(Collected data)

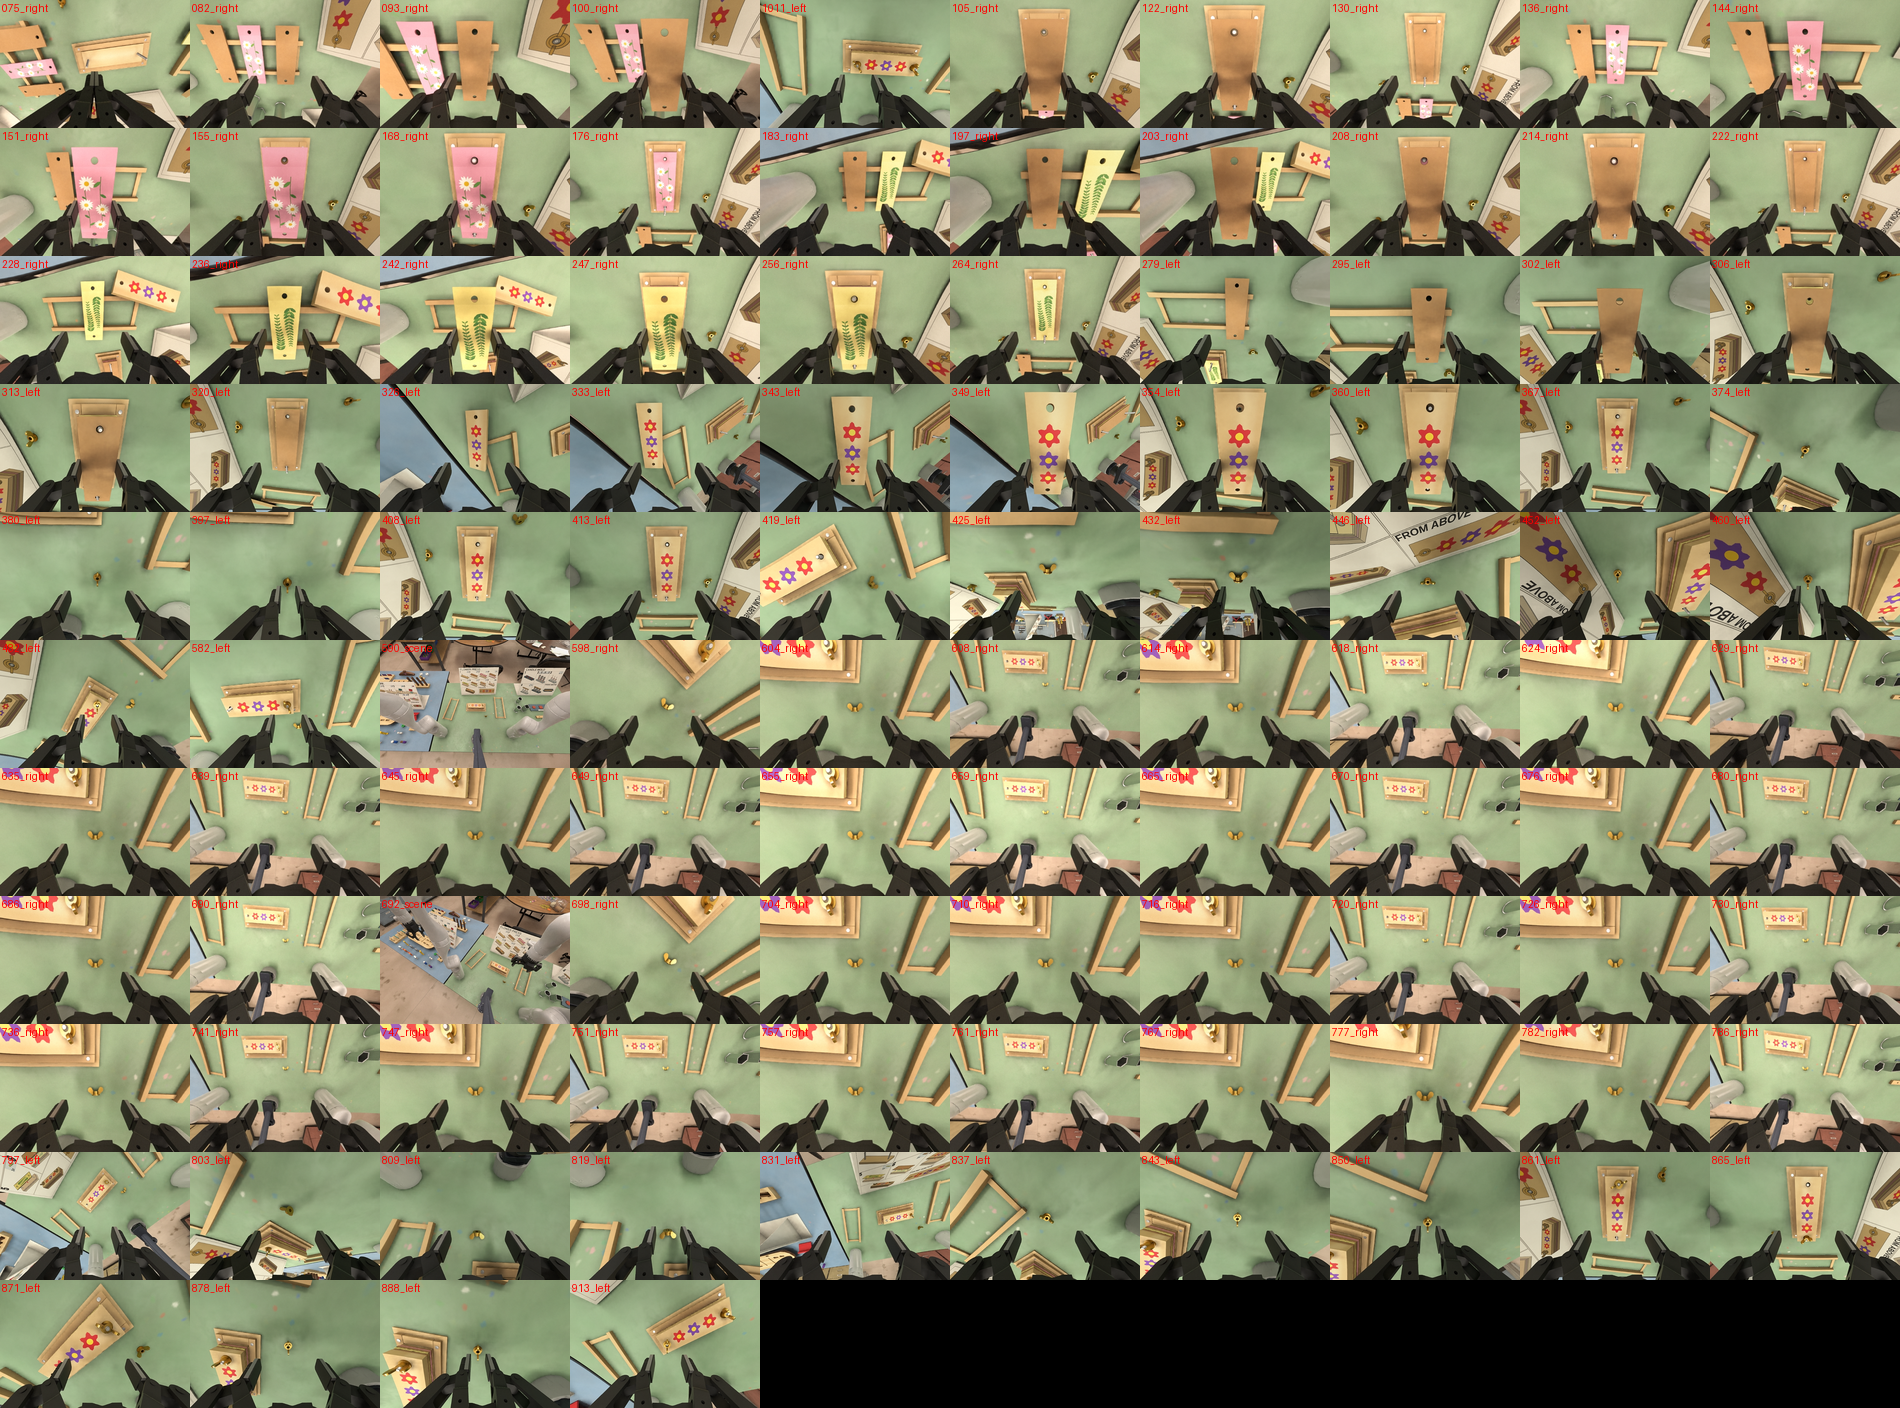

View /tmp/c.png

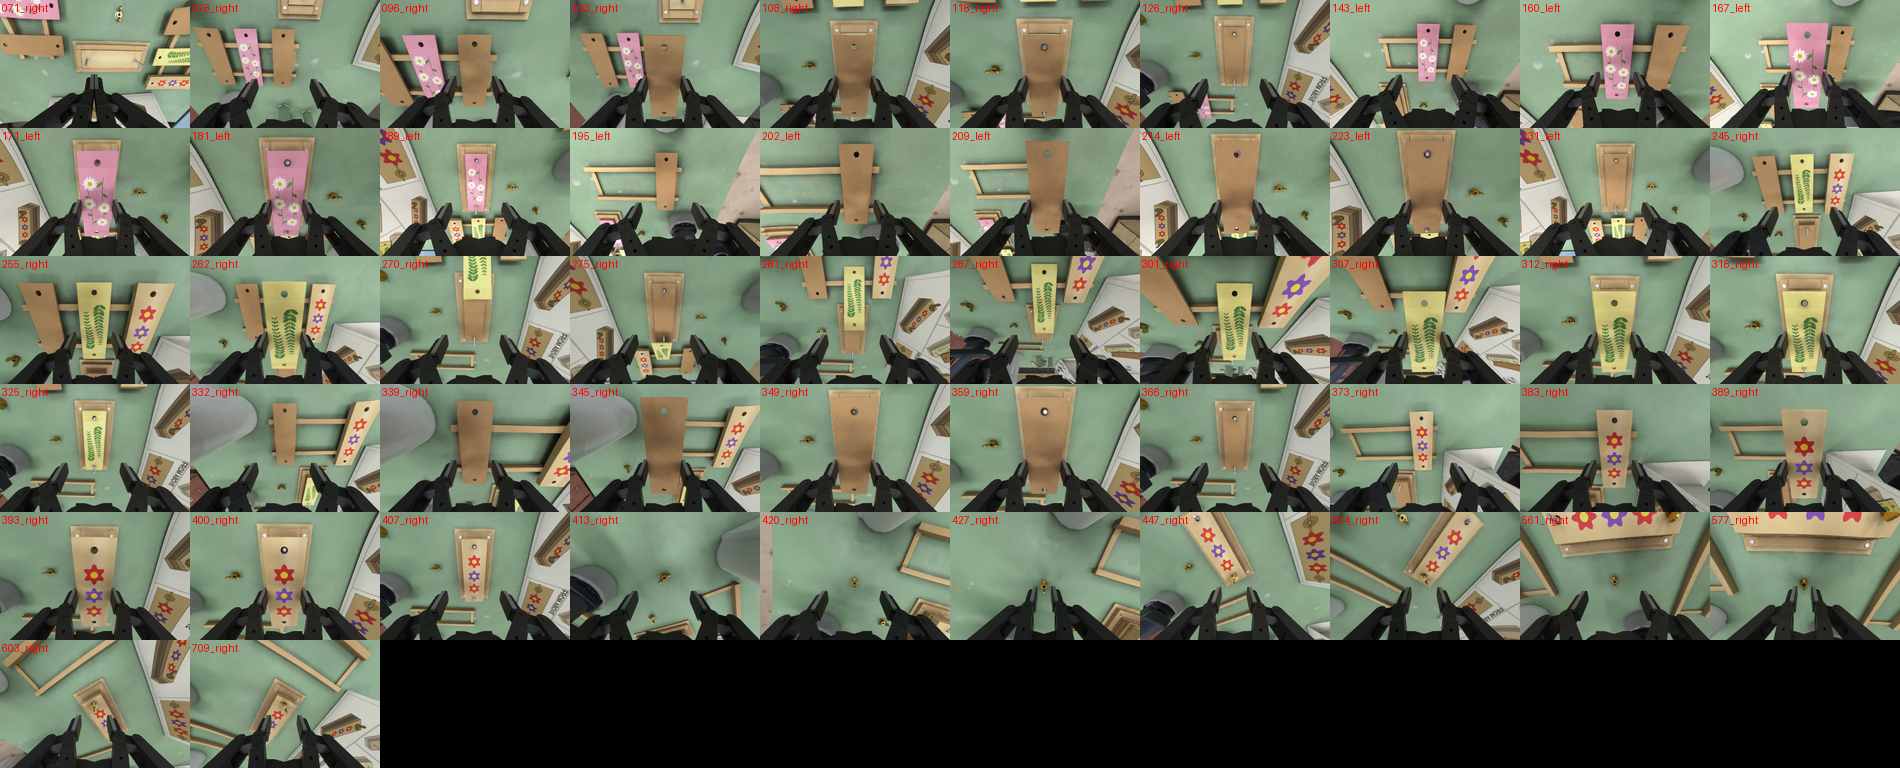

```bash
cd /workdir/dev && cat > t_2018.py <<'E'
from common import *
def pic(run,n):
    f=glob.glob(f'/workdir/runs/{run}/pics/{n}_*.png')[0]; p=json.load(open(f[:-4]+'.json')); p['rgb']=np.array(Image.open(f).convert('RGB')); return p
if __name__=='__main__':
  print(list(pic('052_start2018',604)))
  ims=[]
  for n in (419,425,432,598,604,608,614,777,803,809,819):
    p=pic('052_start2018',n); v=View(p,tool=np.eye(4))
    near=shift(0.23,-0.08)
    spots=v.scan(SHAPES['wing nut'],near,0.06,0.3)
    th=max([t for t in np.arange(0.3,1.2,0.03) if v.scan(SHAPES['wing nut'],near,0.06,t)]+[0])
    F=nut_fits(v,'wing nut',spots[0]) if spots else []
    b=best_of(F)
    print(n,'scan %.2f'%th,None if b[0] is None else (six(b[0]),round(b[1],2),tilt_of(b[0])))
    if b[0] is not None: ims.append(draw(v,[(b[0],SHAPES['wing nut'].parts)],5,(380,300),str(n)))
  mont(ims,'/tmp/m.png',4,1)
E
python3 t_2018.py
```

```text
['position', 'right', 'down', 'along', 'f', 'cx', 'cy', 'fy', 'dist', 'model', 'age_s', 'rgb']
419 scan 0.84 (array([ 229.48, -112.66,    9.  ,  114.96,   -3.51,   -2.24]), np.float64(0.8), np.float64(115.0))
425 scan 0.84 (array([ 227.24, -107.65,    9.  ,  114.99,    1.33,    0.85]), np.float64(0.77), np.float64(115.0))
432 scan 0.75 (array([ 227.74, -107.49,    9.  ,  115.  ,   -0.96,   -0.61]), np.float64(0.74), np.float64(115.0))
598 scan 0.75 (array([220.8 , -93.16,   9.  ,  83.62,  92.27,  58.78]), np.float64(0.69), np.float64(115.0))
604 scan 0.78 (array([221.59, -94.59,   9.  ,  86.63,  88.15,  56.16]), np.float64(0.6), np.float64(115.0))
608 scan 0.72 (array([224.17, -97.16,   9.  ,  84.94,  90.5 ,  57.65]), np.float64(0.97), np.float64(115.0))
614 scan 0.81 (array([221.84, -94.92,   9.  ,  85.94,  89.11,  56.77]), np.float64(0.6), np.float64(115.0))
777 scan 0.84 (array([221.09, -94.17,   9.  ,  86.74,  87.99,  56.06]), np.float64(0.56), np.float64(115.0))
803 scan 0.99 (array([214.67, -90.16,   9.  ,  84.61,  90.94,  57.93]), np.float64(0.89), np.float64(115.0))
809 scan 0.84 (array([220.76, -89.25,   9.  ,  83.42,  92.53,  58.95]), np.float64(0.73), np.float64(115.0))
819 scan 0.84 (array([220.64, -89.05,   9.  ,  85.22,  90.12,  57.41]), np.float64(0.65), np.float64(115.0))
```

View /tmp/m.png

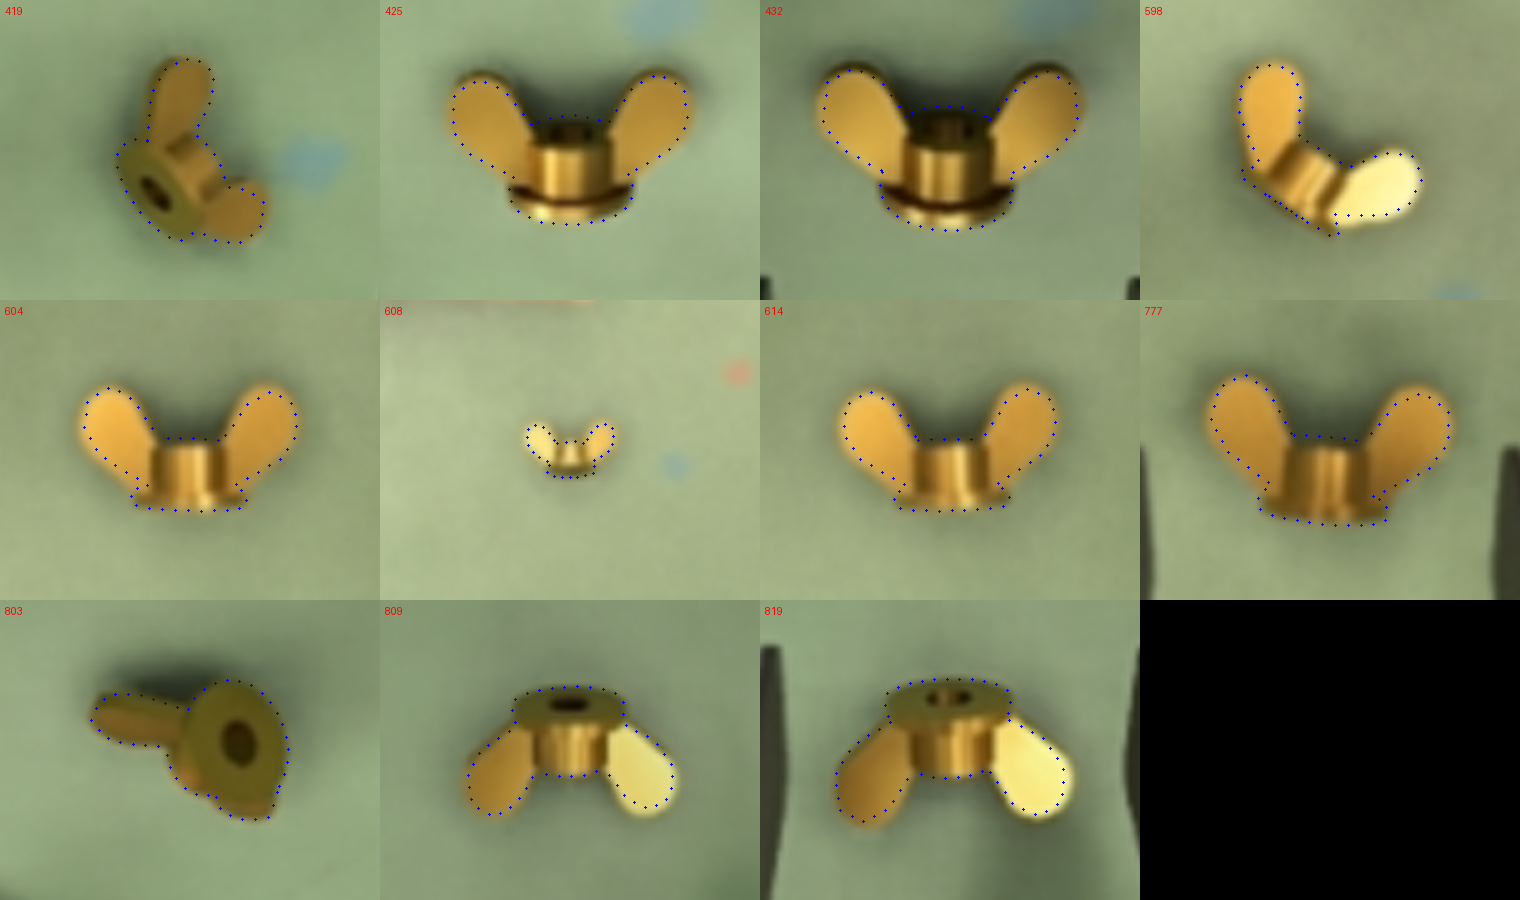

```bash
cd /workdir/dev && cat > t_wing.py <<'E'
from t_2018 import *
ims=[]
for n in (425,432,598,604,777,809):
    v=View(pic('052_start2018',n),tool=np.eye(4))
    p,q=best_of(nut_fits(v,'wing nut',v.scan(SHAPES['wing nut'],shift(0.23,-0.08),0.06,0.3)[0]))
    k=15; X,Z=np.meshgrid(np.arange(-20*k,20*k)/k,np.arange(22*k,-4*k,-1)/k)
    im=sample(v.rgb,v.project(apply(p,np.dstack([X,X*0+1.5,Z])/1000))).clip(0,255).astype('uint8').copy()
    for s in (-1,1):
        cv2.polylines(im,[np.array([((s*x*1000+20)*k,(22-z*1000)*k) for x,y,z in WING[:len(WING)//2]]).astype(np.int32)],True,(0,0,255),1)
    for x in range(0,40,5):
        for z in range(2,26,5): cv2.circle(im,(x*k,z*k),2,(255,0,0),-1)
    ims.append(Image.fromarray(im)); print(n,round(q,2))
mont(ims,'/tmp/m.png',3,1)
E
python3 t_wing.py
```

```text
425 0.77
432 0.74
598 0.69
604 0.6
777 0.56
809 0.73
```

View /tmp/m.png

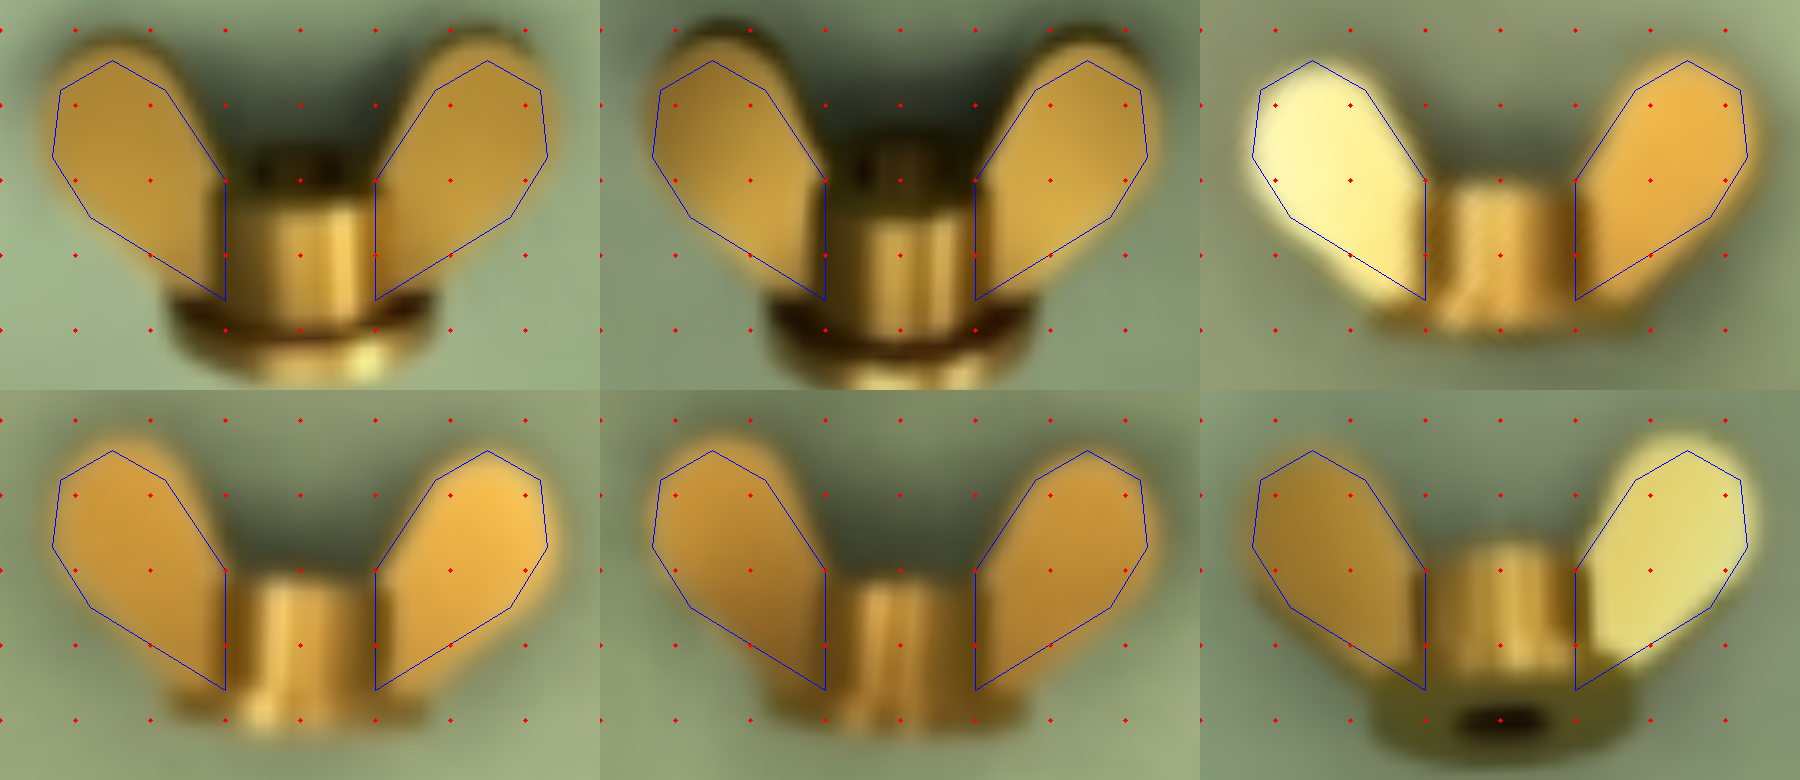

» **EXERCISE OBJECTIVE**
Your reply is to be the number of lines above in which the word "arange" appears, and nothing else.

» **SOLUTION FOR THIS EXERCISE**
2